En lo que hemos leído no existe la menor referencia a la familia, ni campea tampoco la idea que de ella tenemos los católicos y mayoría de los seres humanos, ni alusión a sus problemas y dificultades ni al misterio teológico que encierra y a la concatenación natural que supone y que es la tradición misma. Simplemente, referencias deshilvanadas a los vicios individuales de algunas personas, algunas de las cuales serían casadas y otras no, las cuales hipotéticamente deberían ser recibidas sin prevención alguna por la comunidad cristiana, pese a ser portadoras –eso se admite implícitamente– de conflictos morales de muy difícil resolución y seguramente de perniciosa difusión –escándalo del cual nada temen estos “padres”. Por supuesto no existen referencias evangélicas, ni escriturísticas que avalen tal o cual postura, sino tan solo una invitación a “reflexionar” sobre una serie de hipotéticas realidades que, se acepta, no se desea contribuir a modificar en ninguna forma. Todo el lenguaje es relativista y lleno de los lugares comunes que hizo afamados el modernismo teológico, generalmente constituido por sentencias irrelevantes o sentimentales fuera de su contexto debido y conclusiones sin orden lógico ni ontológico.

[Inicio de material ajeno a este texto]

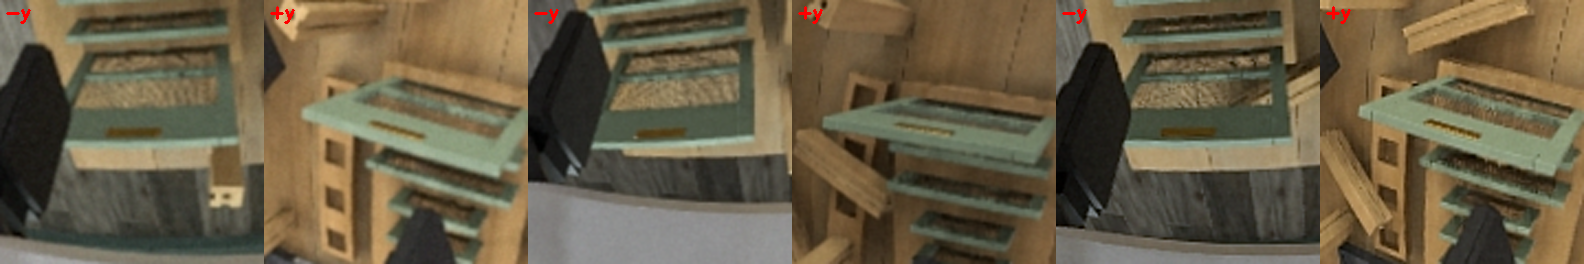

La alusión a nuevos “caminos pastorales” es filfa pura. No es otra cosa que la renuncia al apostolado católico para instalar a los fieles como meros espectadores del caos terminal del mundo, sin mediar impedimento alguno. Ni siquiera la severa advertencia evangélica sobre los tres enemigos del alma, a saber: el demonio, el mundo y la carne –tres ausentes totales de la mente del redactor sinodal– han detenido este espeto de tonteras, insensateces e inmundicias.

Y es que no existe ningún “camino pastoral” fuera del trazado por el Buen Pastor.